Upregulated CD8 MAIT cell differentiation and gene expression after inactivated SARS-CoV-2 vaccination identified by single-cell sequencing.

Background: The primary strategy for reducing the incidence of COVID-19 is SARS-CoV-2 vaccination. Few studies have explored T cell subset differentiation and gene expressions induced by SARS-CoV-2 vaccines. Our study aimed to analyze T cell dynamics and transcriptome gene expression after inoculation with an inactivated SARS-CoV-2 vaccine by using single-cell sequencing.

Methods: Single-cell sequencing was performed after peripheral blood mononuclear cells were extracted from three participants at four time points during the inactivated SARS-CoV-2 vaccination process. After library preparation, raw read data analysis, quality control, dimension reduction and clustering, single-cell T cell receptor (TCR) sequencing, TCR V(D)J sequencing, cell differentiation trajectory inference, differentially expressed genes, and pathway enrichment were analyzed to explore the characteristics and mechanisms of postvaccination immunodynamics.
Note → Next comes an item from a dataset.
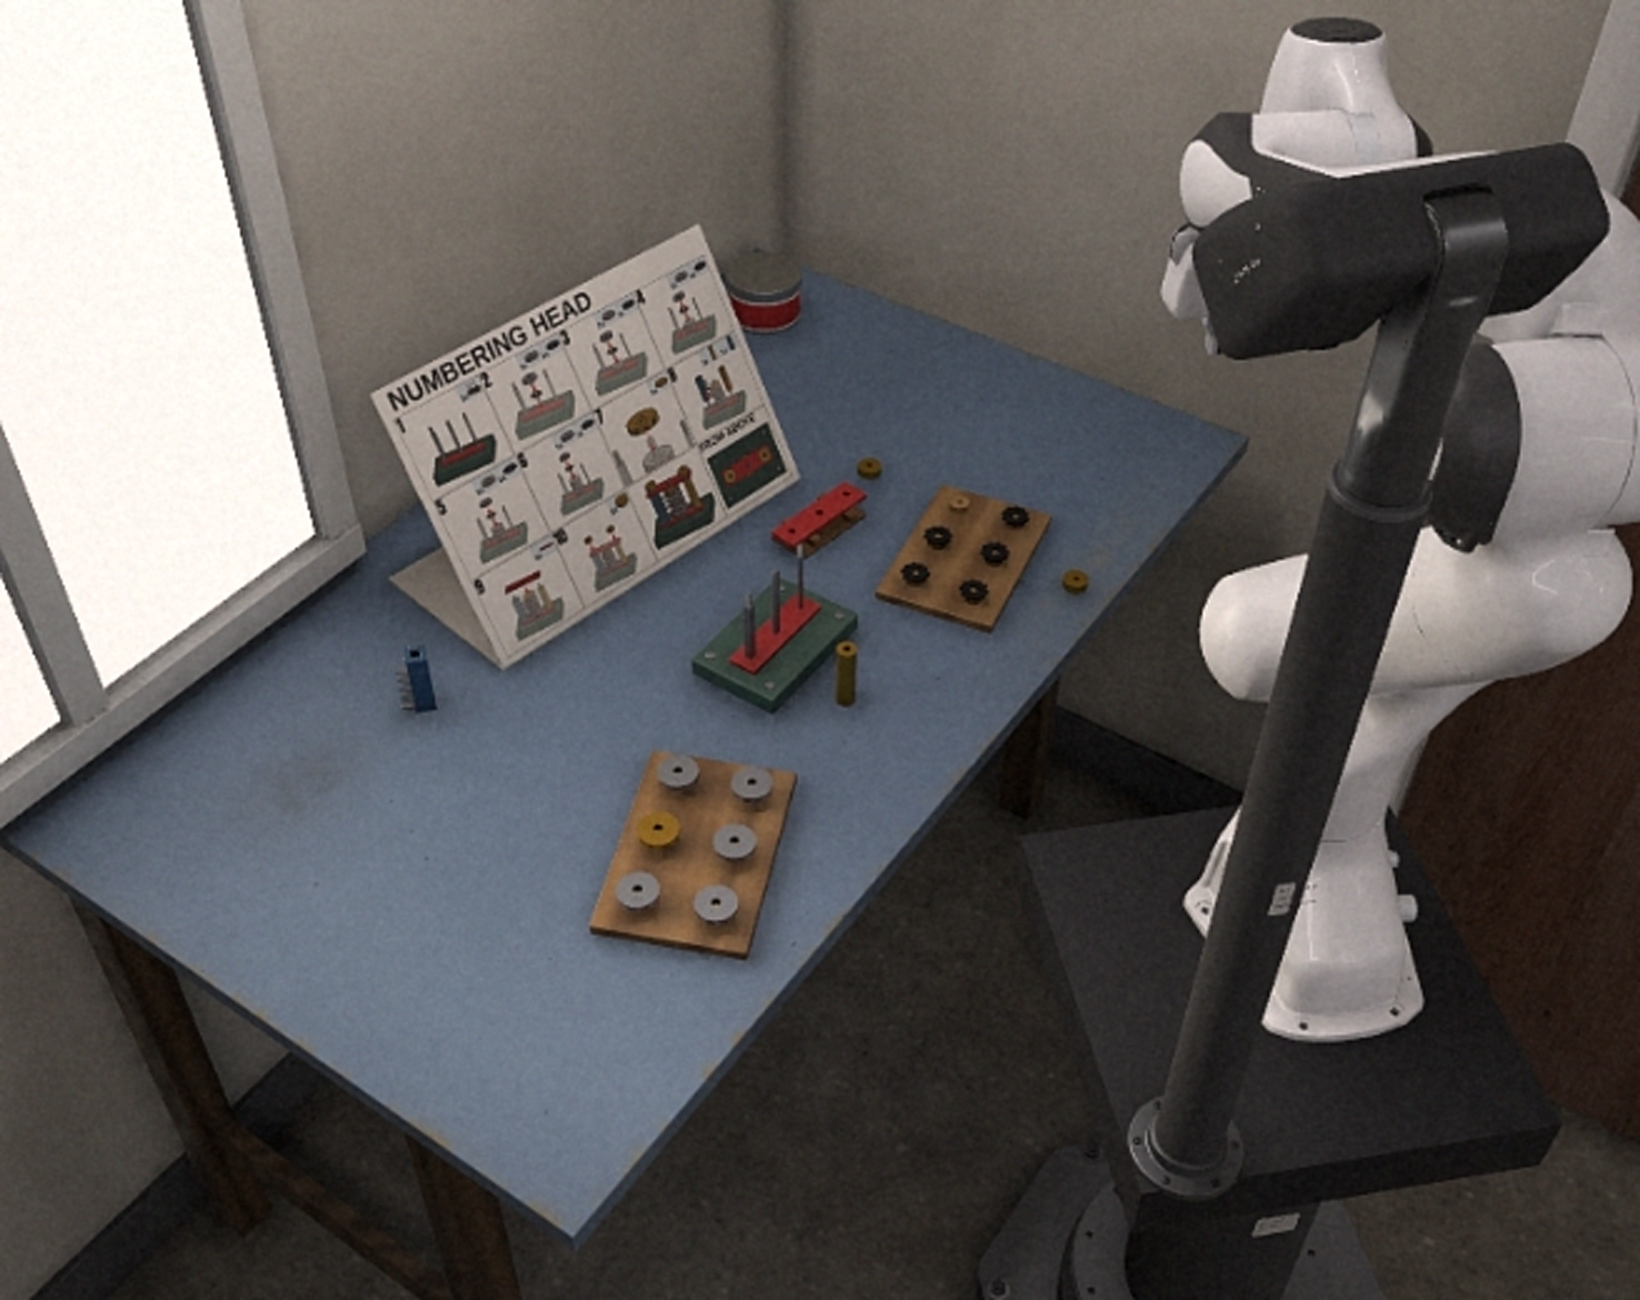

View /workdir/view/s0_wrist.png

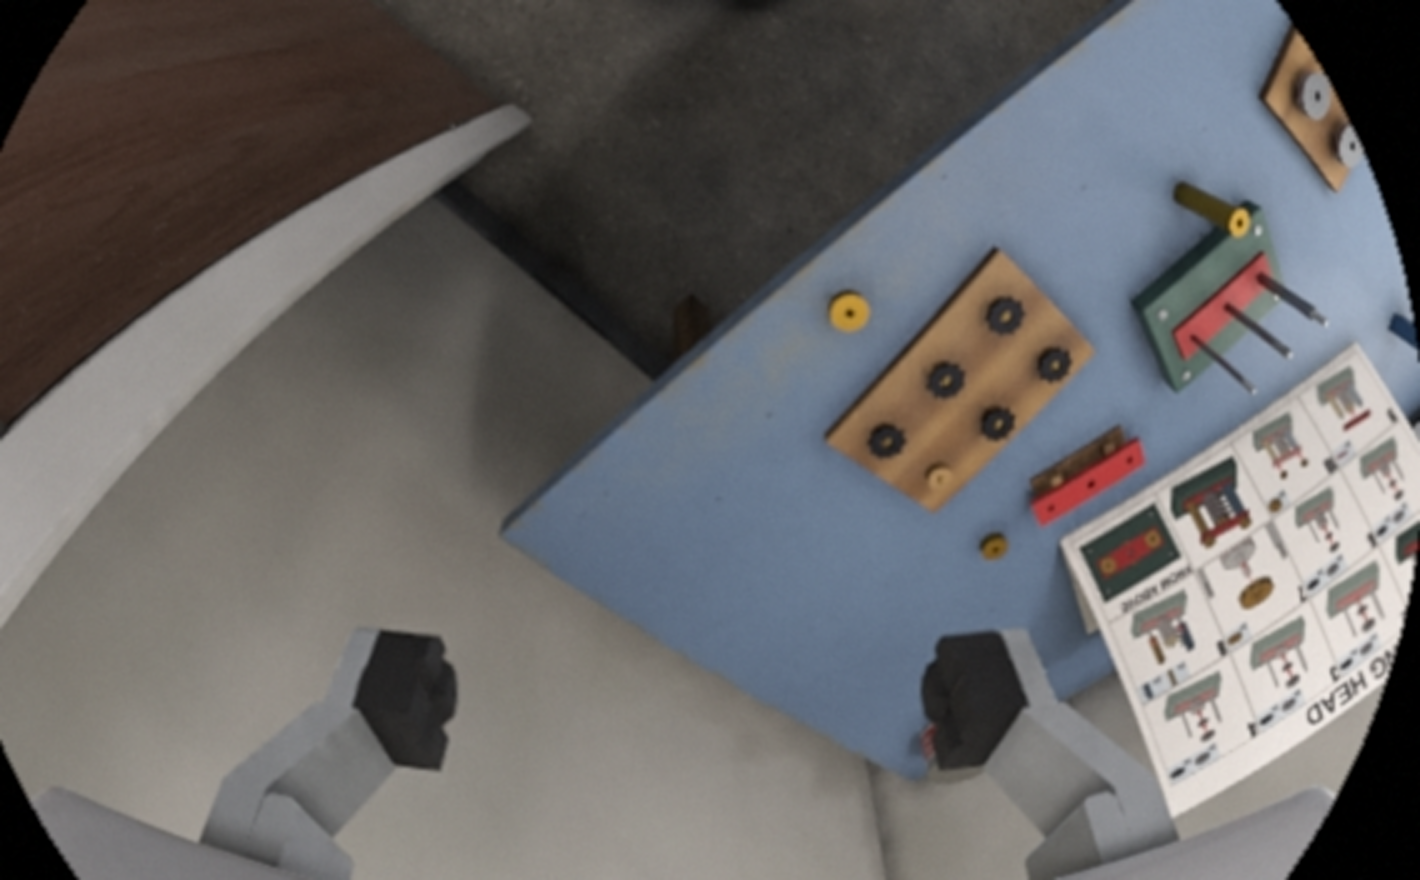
Results: Inactivated SARS-CoV-2 vaccination promoted T cell proliferation, TCR clone amplification, and TCR diversity. The proliferation and differentiation of CD8 mucosal-associated invariant T (MAIT) cells were significantly upregulated, as were gene expression and the two pathways of nuclear-transcribed mRNA catabolic process, nonsense-mediated decay, and translational initiation.

Conclusion: Upregulation of CD8 MAIT cell differentiation and expression after inactivated SARS-CoV-2 vaccination was demonstrated by single-cell sequencing. We conclude that the inactivated SARS-CoV-2 vaccine elicits adaptive T cell immunity to enhance early immunity and rapid response to the targeted virus.